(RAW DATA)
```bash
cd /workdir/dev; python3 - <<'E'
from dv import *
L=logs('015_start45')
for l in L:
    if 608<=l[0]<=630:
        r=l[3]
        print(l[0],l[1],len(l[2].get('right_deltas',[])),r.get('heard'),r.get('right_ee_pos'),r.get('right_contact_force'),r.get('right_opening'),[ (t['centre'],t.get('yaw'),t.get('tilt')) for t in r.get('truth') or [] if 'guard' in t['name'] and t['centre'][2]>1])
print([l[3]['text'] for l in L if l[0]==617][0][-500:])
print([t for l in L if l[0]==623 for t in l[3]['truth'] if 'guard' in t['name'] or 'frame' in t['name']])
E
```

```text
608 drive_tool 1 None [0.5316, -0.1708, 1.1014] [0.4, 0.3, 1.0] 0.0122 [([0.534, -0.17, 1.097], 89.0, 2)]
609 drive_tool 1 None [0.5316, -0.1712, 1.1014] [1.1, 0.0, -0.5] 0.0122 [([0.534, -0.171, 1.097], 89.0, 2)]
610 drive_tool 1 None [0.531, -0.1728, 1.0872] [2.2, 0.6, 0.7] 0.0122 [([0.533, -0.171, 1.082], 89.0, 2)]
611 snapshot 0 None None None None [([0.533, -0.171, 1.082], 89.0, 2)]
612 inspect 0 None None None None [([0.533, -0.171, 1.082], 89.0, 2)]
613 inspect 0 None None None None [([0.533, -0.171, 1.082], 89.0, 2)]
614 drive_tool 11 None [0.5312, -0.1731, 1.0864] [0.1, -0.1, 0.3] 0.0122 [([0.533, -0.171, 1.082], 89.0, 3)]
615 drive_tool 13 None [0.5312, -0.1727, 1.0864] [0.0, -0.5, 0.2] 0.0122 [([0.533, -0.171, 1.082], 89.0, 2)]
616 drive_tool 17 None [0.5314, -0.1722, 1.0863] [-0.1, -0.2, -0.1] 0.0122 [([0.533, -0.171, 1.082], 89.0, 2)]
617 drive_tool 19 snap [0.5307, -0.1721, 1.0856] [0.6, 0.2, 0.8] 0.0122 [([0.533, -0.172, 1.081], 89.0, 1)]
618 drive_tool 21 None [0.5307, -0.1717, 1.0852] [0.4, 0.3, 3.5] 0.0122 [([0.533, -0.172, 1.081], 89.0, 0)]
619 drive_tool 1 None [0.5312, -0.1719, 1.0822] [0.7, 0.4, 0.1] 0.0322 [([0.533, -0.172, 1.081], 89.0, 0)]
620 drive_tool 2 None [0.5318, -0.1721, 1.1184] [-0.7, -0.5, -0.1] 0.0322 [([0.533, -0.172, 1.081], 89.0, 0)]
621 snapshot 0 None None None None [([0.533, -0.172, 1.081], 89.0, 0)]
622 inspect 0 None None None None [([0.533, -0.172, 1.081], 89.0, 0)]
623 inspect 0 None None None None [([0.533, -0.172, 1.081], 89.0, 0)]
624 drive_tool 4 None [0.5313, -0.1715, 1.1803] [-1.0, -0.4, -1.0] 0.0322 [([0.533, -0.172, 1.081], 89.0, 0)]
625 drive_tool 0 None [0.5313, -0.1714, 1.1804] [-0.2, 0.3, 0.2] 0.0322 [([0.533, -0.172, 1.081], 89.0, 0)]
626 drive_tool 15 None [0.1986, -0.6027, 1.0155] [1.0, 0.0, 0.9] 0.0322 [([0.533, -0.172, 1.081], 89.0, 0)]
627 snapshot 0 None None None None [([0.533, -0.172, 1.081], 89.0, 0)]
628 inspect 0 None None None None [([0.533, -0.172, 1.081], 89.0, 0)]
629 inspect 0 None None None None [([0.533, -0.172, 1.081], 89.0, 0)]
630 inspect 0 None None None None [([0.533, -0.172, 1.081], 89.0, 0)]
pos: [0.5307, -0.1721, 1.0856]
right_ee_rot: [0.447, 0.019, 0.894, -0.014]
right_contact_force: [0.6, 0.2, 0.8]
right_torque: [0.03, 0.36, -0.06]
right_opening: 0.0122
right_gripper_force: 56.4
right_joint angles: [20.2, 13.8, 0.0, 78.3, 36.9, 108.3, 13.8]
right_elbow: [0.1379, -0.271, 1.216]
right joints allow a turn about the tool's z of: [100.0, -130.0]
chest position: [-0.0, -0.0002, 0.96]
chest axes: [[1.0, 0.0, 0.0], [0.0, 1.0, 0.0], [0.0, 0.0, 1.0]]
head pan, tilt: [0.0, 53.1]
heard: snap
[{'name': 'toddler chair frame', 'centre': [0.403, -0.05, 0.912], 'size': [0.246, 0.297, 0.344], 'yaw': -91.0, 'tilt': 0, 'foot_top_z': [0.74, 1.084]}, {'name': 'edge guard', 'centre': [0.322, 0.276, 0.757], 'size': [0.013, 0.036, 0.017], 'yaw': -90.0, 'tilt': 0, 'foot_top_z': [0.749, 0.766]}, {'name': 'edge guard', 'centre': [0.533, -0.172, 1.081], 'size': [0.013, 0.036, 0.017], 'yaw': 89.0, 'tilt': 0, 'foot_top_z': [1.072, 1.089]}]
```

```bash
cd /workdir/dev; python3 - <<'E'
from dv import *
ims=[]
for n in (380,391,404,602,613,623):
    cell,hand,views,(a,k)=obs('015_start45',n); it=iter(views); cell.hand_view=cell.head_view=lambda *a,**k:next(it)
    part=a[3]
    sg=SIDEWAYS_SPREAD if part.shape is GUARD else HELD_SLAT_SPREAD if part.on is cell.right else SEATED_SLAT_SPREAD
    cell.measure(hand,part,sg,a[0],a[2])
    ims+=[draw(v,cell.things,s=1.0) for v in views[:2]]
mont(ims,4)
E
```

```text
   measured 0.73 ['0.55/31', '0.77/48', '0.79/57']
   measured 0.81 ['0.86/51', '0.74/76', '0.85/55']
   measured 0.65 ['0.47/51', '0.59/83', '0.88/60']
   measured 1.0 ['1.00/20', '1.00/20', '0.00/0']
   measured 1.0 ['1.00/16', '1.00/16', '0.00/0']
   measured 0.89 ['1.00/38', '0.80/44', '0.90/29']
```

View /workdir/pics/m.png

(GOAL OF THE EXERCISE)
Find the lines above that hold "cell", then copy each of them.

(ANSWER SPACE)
    cell,hand,views,(a,k)=obs('015_start45',n); it=iter(views); cell.hand_view=cell.head_view=lambda *a,**k:next(it)
    sg=SIDEWAYS_SPREAD if part.shape is GUARD else HELD_SLAT_SPREAD if part.on is cell.right else SEATED_SLAT_SPREAD
    cell.measure(hand,part,sg,a[0],a[2])
    ims+=[draw(v,cell.things,s=1.0) for v in views[:2]]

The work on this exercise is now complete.